Она отказалась от предложения Элли что-нибудь выпить и от завтрака. Внезапно у нее иссякли все силы.
– Значит, ты хорошо провела время? – По лукавому взгляду Элли было ясно, что она ждет подробностей.
– Да, – ответила Саба. – Очень приятно. – Если бы даже она и хотела, то все равно не смогла бы описать, как чудесно все было. Ее тело казалось легким, даже невесомым, а мозг лучился блаженством.
Элли удивленно подняла брови. Она рассчитывала услышать больше.
– Очень приятно?
– Да. – Саба посмотрела ей в глаза. – Спасибо. Слушай, извини, что тебе пришлось меня ждать. Надеюсь, ты не слишком утомилась. – Элли вздохнула и обмякла. Теперь Саба могла бы спросить, как она провела время с Тариком, но было ясно, что такой разговор не предусмотрен в сценарии действий добросовестной компаньонки, по которому должна была действовать Элли.
– Если ты не возражаешь, – сказала Саба, – я сейчас поднимусь к себе, приму ванну и переоденусь. Фаиза ждет меня в десять тридцать; опаздывать мне нельзя – потом к ней придет парикмахер.
– Мне заехать за тобой после репетиции? – Элли, казалось, прощупывала почву. Как там у Сабы? Но было ясно, что ей не терпится снова увидеть Тарика.
– Нет-нет, не нужно, мы с Домом уже договорились, что вместе поедим где-нибудь. Он приехал сюда всего на пять дней.
– А тебе полагаются выходные дни? – Элли что-то обдумывала.
– После приезда сюда ни у кого из нас еще не было ни одного выходного.
– Настаивай на этом – в конце концов, заключи контракт с клубом. – Лицо Элли снова обрело деловое выражение. – Ты ведь должна быть в хорошей форме и для радио, и для вечеринки у мистера Озана. – Они вернулись к предписанному сценарию. – Так, ладно. – Элли скинула с ног туфли и прошлась по гостиной. Ее чулки оставляли на полу следы, похожие на следы чьих-то лап. – Если быть осторожными и держать язык за зубами, то, полагаю, мы с тобой сможем неплохо расслабиться несколько дней. Намек понятен? Если хочешь, ты можешь остаться здесь. Вы оба, – добавила она, понизив голос.
– У Доминика есть комната на Рю Лепсиус, – сообщила Саба. – Он позаботится обо мне. Там тихо и спокойно, близко от клуба и вообще – не на виду. Будем экономить бензин. – Они многозначительно переглянулись.
– Да, мы все стараемся экономить бензин. Но обещай мне, что не скажешь Кливу ни слова. Знаешь, он забыл мне заплатить за последние две недели; не знаю, о чем он думает. Я ведь не могу питаться воздухом и утренней росой. Если бы не Тарик, я была бы без гроша, честное слово. Если он что-то пронюхает про меня, так ему и скажи.
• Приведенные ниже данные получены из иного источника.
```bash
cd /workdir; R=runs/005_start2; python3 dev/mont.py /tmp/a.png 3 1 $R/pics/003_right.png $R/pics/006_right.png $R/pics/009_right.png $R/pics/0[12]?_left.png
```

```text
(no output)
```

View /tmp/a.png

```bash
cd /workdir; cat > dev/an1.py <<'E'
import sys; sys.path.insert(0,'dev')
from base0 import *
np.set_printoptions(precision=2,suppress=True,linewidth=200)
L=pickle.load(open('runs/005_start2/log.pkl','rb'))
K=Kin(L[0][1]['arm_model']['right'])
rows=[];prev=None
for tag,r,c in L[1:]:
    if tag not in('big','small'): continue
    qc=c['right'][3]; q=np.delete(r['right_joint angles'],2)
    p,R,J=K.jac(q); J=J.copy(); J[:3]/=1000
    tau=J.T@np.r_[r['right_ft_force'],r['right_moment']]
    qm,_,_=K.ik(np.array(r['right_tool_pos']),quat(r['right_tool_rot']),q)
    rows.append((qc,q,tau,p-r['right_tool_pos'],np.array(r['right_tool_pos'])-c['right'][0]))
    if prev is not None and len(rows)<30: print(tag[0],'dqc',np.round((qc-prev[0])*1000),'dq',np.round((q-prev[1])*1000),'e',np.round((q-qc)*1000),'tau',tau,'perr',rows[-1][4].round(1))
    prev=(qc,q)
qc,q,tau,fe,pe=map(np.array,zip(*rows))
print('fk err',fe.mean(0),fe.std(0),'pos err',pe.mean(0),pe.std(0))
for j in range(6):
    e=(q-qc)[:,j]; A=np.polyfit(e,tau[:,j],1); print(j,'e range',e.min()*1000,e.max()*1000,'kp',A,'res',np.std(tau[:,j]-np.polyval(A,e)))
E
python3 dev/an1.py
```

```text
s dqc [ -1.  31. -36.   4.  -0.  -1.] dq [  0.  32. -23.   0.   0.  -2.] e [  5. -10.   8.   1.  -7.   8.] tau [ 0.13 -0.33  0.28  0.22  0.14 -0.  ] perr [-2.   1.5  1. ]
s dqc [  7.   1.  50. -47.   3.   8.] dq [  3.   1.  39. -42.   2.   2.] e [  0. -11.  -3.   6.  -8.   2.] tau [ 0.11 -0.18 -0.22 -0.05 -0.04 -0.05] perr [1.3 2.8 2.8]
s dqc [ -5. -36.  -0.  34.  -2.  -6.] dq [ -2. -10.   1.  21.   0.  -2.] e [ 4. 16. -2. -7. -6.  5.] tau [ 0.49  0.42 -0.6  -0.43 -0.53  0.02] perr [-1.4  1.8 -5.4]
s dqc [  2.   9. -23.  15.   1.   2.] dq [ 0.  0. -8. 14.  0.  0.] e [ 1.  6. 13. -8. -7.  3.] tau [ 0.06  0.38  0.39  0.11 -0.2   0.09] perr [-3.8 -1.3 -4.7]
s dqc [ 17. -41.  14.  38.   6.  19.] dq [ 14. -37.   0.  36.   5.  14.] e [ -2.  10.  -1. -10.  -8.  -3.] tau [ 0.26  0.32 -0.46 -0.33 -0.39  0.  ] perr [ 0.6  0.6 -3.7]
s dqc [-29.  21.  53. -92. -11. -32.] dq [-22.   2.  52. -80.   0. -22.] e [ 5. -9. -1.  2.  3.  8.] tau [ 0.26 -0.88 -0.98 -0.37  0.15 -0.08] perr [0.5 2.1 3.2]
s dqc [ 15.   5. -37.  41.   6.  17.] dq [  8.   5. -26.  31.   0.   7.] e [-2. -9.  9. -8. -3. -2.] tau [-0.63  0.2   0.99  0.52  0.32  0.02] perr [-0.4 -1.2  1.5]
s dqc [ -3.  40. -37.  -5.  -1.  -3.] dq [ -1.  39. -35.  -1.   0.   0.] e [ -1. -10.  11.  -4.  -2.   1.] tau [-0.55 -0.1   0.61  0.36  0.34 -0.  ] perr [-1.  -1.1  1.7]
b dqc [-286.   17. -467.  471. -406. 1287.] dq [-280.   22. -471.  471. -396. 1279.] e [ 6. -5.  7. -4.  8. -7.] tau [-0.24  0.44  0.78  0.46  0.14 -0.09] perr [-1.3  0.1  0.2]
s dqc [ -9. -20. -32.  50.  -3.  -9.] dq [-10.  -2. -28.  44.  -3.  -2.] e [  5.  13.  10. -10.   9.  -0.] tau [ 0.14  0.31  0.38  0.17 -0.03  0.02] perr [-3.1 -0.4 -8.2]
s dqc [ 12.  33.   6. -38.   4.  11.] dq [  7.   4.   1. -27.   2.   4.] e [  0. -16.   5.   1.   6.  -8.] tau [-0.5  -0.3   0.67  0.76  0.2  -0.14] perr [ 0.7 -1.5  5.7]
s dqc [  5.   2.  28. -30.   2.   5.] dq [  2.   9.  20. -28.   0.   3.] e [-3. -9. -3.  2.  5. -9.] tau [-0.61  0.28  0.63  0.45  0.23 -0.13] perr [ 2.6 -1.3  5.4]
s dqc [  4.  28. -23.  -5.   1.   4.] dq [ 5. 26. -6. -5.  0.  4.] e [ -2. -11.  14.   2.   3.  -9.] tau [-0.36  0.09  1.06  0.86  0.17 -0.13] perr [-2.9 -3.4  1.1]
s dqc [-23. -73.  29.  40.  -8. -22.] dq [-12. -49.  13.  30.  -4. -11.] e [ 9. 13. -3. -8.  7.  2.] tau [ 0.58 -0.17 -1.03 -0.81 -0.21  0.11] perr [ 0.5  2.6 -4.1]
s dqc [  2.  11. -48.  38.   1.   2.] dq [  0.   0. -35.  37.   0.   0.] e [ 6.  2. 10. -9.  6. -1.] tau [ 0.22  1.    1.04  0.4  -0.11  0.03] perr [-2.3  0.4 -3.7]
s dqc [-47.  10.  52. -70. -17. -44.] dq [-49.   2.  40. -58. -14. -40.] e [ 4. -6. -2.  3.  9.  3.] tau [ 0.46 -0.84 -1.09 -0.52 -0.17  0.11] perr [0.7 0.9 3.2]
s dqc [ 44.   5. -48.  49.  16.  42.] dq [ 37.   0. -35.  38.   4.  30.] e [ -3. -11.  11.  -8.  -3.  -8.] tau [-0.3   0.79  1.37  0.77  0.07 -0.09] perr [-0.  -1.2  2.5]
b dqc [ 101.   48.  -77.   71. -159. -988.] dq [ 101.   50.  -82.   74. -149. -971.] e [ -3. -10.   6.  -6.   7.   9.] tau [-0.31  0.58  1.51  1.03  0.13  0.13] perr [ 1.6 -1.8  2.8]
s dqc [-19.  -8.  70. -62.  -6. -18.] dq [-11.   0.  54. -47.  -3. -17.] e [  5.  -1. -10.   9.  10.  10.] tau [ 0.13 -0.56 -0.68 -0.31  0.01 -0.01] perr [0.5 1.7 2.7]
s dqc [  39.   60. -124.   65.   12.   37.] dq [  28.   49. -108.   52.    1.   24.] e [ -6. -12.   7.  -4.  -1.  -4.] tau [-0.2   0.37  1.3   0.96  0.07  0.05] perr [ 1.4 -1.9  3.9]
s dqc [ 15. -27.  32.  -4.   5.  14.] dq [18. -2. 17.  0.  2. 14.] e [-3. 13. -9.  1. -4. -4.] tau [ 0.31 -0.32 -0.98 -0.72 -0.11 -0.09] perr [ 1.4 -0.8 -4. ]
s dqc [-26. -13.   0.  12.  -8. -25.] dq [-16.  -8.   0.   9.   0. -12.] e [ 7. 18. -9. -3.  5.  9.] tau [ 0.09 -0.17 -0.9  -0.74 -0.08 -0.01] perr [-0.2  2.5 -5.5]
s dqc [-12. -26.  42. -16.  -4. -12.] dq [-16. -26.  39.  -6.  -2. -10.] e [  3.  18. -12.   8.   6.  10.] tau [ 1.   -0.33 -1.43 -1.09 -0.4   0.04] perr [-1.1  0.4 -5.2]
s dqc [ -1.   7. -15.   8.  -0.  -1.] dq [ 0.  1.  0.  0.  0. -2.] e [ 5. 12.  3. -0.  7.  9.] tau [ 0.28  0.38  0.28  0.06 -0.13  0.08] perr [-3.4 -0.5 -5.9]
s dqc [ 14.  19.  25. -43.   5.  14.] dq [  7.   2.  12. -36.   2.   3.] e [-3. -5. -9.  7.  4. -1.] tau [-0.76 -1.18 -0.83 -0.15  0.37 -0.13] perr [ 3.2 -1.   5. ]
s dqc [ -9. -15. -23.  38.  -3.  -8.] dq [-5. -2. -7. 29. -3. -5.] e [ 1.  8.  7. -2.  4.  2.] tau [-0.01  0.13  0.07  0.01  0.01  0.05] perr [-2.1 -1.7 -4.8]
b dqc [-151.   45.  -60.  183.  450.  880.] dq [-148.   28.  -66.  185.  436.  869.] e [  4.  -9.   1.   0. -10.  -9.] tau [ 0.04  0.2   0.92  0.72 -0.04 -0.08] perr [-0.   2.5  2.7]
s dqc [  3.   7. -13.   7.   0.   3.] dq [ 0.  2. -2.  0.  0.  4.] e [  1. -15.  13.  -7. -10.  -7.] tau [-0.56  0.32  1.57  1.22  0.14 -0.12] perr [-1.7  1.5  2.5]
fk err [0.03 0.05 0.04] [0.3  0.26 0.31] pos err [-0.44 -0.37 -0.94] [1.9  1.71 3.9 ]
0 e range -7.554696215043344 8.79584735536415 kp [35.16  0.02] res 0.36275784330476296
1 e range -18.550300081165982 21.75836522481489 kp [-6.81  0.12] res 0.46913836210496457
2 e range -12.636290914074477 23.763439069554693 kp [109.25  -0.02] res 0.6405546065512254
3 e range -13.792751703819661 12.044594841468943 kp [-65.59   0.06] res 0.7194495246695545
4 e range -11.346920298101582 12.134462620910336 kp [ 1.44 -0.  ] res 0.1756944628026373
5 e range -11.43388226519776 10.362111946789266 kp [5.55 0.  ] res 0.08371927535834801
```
– Разве тебе не платит правительство, как нам?
– За какую-то работу да… зависит от… ну, тут все сложно. В общем, Кливу ни слова, а если ты увидишь в этом доме Тарика, о нем тоже ни слова. – Элли опять подмигнула. – Впрочем, скоро он опять уедет.
Она дала Сабе соли для ванны и чистое полотенце, потом обняла ее и сказала, что иногда будет сидеть на репетициях Сабы со строгим видом, словно это единственная цель в ее жизни. Да, кстати, Фаизе лучше не рассказывать про Доминика: египтяне – жуткие сплетники. Мол, просто старый знакомый.
Лежа в теплой и душистой ванне, Саба снова думала об Элли. Непонятная особа, и ее присутствие в городе было, пожалуй, не менее загадочным, чем ее собственное. Но тут же забыла обо всем – ведь она была влюблена и невероятно счастлива.